Серафима оставила его слова без внимания, но руки ее беспокойно метались, то оправляли простыни, то подбирали рубашку возле горла, и посиневшие губы шептали что-то, видно, выискивали нужное слово, а может, и скрепляли то единственное, которое трудно было, однако, выпустить.
– Я умираю, Хрыся, – жалобно сказала Серафима; у нее не получилось достойного тона, и голос ее дрогнул. – Надо бы детей известить, чтоб ехали… Я умираю, Хрисанф, – повторила она уже более твердо. – Так знай, что я никогда не любила тебя… Я все сорок девять лет нашей совместной жизни притворялась.
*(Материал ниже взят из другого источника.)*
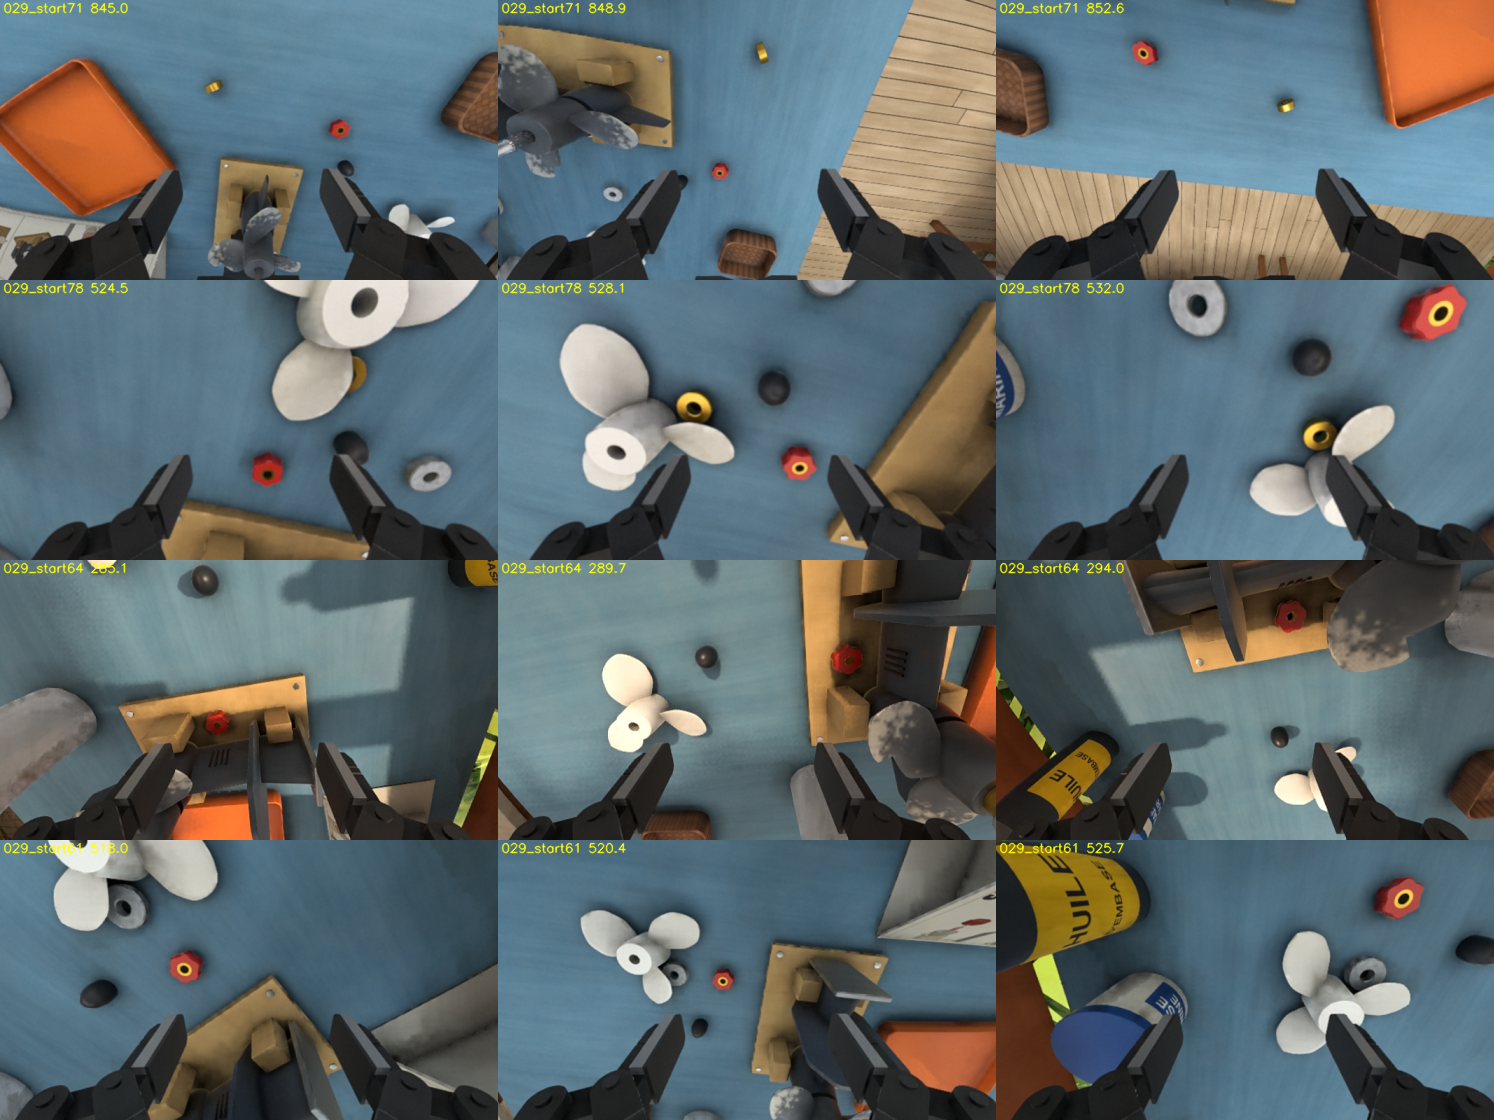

Хрисанф не подавал признаков, он вроде бы и не дышал сейчас, а молча смотрел на супругу, и не то болезненно морщился, не то притворно улыбался, и так, не сказав ни слова, убрел в дровяник, тяжело шаркая галошами. После таких Серафиминых слов, казалось бы, должна свершиться кара, хотя бы жиденький возглас иль неземной короткий гром: что-то же должно было случиться сейчас, так, наверное, полагала старенькая. Но тут ни слова в ответ, лишь тяжелое шарканье галош. Убрел, значит, ах ты прости. Может, и не любил? Кабы любил хоть каплю, то закричал бы, затопал ногами… А может, она убила его признанием, дура, ой дура, чего смолола, будто кто за язык тянул. Хотелось испуга его, гнева, может, и слез и тем самым отомстить за вчерашнее, возвеселиться и забыть. А он как идол.
– Настасья, доченька, что я наделала… Зови старика, он что ли с собой сотворит… Я его знаю… Он, может, и веревку ищет… Он и повеситься может, верно?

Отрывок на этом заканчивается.